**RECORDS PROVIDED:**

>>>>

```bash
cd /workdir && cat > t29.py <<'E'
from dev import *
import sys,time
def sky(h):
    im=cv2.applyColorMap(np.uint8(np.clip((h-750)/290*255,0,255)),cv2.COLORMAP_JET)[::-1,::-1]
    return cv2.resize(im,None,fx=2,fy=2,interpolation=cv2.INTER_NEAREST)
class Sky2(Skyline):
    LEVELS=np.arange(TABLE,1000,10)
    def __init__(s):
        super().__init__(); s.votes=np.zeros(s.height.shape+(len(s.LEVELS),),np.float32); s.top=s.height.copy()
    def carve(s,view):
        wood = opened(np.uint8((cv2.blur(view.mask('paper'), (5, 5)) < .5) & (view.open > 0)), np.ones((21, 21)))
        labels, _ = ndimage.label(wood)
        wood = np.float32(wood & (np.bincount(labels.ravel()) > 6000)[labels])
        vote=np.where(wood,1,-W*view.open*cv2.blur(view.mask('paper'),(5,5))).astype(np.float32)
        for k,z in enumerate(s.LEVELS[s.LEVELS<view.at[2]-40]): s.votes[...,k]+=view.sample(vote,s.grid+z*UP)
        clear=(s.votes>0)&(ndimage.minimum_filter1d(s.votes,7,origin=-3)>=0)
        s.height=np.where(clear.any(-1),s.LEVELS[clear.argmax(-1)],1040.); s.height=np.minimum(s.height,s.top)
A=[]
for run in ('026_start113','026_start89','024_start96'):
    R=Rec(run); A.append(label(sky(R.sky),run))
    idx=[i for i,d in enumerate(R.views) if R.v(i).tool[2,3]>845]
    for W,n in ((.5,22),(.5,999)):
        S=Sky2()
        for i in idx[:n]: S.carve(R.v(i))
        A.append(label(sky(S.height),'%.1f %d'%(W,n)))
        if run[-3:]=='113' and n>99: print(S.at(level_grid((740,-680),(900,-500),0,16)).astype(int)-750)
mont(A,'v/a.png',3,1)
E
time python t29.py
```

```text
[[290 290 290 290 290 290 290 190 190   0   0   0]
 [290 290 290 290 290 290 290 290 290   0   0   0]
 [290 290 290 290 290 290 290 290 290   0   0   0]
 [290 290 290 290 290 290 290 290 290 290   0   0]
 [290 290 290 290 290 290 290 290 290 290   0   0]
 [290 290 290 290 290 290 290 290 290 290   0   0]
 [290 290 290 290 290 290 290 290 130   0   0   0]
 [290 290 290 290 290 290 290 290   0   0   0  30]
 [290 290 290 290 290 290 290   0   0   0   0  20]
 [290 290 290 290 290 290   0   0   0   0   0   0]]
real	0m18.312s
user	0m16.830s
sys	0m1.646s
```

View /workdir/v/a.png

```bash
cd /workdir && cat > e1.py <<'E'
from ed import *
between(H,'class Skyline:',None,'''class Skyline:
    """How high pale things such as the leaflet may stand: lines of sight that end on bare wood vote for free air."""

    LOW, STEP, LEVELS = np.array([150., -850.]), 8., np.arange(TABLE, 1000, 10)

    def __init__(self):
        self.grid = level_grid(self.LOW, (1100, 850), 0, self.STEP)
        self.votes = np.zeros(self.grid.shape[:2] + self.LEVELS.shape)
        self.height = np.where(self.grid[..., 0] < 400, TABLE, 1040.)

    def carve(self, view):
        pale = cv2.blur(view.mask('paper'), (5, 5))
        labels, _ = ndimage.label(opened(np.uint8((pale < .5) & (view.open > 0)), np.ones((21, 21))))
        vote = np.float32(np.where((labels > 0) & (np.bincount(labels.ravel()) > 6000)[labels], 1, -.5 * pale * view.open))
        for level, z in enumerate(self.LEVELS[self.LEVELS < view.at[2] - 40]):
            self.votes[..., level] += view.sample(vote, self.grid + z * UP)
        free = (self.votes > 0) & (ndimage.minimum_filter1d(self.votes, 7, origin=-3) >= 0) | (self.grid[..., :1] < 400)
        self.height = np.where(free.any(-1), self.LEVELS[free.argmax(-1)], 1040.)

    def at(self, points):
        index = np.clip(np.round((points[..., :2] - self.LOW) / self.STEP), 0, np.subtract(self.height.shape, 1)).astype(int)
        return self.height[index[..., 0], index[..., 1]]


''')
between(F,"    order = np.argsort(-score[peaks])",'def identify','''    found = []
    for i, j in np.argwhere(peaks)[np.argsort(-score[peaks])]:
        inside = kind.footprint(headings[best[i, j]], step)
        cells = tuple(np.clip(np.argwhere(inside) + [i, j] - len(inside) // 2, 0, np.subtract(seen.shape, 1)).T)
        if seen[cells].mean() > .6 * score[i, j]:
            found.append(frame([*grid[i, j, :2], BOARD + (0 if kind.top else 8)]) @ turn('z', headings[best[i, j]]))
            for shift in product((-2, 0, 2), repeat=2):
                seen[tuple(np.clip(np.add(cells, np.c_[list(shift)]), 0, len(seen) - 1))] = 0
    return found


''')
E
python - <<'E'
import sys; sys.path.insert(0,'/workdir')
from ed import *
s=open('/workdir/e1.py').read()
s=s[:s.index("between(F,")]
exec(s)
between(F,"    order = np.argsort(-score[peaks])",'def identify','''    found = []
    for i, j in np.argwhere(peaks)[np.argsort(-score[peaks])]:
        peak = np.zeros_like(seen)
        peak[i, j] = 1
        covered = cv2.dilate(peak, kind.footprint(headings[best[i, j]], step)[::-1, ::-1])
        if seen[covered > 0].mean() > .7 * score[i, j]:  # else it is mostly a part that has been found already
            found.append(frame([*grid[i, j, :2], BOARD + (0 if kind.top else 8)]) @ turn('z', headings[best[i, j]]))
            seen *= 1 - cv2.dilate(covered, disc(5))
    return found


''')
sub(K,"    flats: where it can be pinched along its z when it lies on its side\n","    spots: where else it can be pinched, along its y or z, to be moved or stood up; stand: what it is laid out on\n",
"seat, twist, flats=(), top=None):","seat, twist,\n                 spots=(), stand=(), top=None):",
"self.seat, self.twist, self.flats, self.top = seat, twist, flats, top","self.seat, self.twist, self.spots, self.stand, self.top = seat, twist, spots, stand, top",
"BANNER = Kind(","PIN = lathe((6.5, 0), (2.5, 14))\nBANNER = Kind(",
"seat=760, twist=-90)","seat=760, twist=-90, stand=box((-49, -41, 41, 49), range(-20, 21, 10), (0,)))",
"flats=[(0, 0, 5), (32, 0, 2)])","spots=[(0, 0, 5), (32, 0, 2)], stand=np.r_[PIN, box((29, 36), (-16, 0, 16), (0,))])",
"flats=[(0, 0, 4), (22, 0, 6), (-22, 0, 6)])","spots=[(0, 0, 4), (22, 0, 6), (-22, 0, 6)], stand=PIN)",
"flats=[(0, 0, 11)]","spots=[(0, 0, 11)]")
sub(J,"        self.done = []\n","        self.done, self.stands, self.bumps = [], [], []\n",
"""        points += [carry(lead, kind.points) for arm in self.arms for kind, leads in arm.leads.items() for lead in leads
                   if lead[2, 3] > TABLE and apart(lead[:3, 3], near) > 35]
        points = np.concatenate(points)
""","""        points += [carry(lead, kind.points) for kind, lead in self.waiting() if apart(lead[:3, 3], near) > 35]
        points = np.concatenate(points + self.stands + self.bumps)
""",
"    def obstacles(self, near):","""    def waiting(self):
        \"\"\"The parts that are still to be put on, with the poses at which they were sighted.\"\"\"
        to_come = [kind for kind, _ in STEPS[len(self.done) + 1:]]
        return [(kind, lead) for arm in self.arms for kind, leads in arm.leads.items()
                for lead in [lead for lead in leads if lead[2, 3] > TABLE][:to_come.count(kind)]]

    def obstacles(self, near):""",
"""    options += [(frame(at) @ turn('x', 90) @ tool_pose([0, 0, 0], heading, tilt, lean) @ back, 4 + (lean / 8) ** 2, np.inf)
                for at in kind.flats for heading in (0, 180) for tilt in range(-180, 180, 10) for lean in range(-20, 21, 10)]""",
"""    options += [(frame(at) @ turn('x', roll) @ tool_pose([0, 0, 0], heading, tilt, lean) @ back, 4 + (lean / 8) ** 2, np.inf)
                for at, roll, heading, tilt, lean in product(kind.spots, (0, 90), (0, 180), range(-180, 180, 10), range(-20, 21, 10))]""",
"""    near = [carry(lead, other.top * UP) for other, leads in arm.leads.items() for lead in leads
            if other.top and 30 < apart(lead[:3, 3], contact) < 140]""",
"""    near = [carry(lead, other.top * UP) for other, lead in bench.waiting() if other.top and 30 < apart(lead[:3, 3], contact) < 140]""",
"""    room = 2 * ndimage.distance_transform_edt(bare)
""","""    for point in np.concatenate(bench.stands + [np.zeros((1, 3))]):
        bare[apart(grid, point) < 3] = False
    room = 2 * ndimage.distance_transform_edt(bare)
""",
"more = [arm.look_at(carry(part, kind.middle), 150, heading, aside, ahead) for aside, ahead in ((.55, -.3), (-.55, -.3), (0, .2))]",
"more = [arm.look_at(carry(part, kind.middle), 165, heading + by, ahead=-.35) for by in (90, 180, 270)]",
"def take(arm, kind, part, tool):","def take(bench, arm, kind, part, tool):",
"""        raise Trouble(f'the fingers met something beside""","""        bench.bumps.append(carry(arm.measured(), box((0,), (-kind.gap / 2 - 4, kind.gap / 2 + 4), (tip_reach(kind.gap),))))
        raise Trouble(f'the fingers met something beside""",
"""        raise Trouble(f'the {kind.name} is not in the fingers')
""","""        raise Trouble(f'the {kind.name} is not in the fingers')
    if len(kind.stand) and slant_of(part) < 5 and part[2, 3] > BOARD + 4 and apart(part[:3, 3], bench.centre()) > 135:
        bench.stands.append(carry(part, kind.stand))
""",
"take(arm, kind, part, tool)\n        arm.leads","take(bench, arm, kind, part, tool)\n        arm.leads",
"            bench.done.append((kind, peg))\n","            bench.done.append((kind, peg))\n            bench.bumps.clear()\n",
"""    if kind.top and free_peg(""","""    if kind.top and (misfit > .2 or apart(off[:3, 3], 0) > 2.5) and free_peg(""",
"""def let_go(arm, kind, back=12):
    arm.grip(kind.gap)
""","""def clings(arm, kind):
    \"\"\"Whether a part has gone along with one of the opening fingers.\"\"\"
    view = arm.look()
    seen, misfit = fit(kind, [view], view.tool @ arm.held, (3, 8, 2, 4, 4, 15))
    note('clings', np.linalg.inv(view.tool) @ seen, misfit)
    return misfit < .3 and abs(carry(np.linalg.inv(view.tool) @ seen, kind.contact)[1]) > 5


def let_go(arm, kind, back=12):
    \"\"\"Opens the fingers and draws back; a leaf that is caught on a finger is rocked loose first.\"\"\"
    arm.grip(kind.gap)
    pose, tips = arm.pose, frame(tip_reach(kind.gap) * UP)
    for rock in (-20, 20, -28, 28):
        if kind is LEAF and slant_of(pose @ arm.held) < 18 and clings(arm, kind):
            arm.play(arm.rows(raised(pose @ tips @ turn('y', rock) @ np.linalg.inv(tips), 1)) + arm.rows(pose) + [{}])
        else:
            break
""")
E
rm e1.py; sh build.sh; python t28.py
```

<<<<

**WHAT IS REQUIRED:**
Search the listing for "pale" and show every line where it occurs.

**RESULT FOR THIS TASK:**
    """How high pale things such as the leaflet may stand: lines of sight that end on bare wood vote for free air."""
        pale = cv2.blur(view.mask('paper'), (5, 5))
        labels, _ = ndimage.label(opened(np.uint8((pale < .5) & (view.open > 0)), np.ones((21, 21))))
        vote = np.float32(np.where((labels > 0) & (np.bincount(labels.ravel()) > 6000)[labels], 1, -.5 * pale * view.open))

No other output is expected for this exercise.